Während dieser Pariser Zeit komponierte Kücken seine Oper Der Prätendent, die 1847 in Stuttgart erfolgreich uraufgeführt wurde. Aufenthalte in Berlin, Hamburg und Schwerin wechselten sich ab, bis Kücken 1851 am Stuttgarter Hoftheater die Stelle des zweiten Kapellmeisters neben Peter Joseph von Lindpaintner antrat. Als Dirigent, der noch nie vor einem Orchester gestanden hatte, machte er offenbar nicht immer eine glückliche Figur. Große Anerkennung erwarb er sich aber durch seine gesangs-pädagogische Arbeit mit Solosängern und Chor. Nach dem Tod von Lindpaintner wurde Kücken sein Nachfolger. 1861 nahm er seinen Abschied in Stuttgart, um als freischaffender Künstler nach Schwerin zurückzukehren. Er komponierte weiter rege und bereicherte das musikalische und gesellschaftliche Leben der Landeshauptstadt, wo er 1882 starb. Da seine Ehe kinderlos geblieben war, vermachte er einen beträchtlichen Teil seines Vermögens – darunter sein Wohnhaus am Schweriner Pfaffenteich – der nach ihm benannten Stiftung, die bis 1939 »mittellose musikalische Talente, Componisten, Lehrer, Sänger, Solaspieler irgendeines Instrumentes« unterstützte.

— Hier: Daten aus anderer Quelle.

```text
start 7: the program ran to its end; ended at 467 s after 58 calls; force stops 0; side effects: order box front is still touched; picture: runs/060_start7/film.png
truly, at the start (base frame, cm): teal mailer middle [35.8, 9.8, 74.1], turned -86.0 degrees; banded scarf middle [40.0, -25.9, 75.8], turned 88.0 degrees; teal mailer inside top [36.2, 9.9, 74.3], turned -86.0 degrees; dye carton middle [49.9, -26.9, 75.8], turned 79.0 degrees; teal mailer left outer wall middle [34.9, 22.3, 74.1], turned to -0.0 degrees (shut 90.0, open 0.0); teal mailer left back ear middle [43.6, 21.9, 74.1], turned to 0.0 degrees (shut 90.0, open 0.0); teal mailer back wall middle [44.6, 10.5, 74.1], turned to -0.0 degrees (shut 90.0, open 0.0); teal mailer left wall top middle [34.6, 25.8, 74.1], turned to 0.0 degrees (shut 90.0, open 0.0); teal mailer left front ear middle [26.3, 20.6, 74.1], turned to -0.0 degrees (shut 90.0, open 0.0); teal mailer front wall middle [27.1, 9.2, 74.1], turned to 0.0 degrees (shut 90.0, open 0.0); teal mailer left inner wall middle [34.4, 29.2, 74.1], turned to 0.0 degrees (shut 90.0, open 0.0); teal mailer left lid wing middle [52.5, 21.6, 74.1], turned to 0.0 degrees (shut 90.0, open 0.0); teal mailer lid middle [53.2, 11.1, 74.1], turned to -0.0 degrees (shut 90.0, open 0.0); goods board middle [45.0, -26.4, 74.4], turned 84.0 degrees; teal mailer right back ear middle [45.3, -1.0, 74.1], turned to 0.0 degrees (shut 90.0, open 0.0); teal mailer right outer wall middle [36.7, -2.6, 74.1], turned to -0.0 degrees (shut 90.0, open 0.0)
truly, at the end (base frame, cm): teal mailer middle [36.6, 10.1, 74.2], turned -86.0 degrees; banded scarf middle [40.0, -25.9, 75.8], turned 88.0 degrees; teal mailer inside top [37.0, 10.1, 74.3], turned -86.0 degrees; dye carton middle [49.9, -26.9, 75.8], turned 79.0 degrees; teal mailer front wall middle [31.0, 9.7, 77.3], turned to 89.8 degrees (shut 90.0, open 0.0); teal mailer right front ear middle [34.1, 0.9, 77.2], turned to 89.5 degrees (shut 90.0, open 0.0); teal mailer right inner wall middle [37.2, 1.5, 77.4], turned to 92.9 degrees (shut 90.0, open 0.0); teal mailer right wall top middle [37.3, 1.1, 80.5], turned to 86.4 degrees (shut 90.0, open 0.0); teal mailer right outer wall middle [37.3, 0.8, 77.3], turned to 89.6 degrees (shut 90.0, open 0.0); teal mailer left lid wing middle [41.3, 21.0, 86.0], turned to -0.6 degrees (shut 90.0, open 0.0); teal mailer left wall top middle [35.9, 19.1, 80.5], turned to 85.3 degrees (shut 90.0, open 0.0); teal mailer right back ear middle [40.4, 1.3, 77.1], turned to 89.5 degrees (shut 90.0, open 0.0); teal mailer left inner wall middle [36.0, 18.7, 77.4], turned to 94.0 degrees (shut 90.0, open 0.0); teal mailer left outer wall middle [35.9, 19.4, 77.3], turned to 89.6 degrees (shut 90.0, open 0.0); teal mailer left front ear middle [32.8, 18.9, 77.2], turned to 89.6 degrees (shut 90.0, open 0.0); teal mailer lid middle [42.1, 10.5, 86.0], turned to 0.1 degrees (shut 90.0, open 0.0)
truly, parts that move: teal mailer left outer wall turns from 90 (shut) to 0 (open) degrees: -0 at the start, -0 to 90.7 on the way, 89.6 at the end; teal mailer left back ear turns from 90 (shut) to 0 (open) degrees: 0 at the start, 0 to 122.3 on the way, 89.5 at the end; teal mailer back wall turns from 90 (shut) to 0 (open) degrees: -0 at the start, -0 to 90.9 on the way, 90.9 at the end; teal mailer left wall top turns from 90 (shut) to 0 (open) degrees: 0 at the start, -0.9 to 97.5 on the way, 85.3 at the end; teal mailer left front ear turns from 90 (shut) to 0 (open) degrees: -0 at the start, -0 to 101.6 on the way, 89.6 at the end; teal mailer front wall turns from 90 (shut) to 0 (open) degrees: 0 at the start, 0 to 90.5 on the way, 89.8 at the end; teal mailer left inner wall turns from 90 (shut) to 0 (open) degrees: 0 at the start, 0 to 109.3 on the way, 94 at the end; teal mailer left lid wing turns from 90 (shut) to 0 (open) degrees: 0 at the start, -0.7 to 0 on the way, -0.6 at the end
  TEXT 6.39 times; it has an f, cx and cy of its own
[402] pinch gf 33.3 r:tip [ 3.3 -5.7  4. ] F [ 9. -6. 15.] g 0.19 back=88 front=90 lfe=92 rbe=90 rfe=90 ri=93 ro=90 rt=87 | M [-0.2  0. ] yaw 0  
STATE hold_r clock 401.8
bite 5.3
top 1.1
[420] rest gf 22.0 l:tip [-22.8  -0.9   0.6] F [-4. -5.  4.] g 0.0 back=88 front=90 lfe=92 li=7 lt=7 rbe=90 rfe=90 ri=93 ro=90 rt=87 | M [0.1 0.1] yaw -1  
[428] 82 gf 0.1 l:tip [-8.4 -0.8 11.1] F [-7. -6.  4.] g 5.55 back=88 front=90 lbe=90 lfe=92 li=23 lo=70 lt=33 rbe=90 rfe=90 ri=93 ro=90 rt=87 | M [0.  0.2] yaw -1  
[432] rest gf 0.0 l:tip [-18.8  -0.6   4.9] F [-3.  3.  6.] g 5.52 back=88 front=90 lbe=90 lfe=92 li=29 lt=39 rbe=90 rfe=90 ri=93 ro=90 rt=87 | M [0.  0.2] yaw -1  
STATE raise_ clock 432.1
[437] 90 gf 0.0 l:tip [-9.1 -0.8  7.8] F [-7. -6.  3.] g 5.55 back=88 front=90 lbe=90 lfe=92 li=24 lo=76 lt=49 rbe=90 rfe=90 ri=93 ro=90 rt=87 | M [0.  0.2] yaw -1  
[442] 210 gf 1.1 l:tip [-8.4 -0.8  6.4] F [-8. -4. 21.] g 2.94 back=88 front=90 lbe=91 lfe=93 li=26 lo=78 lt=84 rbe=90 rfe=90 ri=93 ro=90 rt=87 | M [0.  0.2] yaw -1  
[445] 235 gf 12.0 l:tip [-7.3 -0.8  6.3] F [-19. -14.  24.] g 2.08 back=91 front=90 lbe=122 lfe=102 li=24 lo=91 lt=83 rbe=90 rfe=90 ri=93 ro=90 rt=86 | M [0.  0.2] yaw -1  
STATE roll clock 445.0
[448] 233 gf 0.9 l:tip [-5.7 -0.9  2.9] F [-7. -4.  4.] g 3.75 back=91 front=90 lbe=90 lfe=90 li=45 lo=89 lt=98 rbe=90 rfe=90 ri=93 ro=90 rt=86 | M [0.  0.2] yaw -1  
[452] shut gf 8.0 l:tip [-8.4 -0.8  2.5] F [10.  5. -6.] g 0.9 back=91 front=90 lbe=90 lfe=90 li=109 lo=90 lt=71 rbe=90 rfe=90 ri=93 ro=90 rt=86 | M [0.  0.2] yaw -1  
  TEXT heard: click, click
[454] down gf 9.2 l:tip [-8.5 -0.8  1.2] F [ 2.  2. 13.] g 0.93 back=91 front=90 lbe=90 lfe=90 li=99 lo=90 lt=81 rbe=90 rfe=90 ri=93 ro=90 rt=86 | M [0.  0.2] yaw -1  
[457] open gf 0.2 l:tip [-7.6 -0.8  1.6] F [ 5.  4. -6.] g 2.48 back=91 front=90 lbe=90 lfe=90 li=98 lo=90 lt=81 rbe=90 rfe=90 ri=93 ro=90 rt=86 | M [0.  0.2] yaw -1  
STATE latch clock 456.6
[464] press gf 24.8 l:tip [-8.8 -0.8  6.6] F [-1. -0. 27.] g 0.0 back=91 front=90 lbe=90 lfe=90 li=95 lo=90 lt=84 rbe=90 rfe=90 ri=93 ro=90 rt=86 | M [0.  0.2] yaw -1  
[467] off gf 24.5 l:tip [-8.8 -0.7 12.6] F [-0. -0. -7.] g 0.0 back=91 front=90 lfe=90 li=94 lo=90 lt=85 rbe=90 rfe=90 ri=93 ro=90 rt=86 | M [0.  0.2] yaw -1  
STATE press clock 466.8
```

Das Zentrum von Kückens kompositorischem Schaffen bilden seine zahlreichen Lieder, mit denen er zu Lebzeiten in ganz Europa und Amerika große Beliebtheit erlangte und die in viele Sprachen übersetzt wurden. Sie reichen vom klavierbegleiteten Sololied bis zum Chorwerk. Sein Erfolgsrezept waren leichte und eingängige, teils volksliedhafte Melodien. Dazu bekannte Kücken unumwunden, dass »ich bei meinen Compositionen besonders Rücksicht nehme … für das große Publikum zu schreiben«. Daneben entstanden kürzere Orchesterwerke und eine Reihe von Instrumentalwerken für Klavier und kleinere Klammermusikbesetzungen (Sonaten und Trios).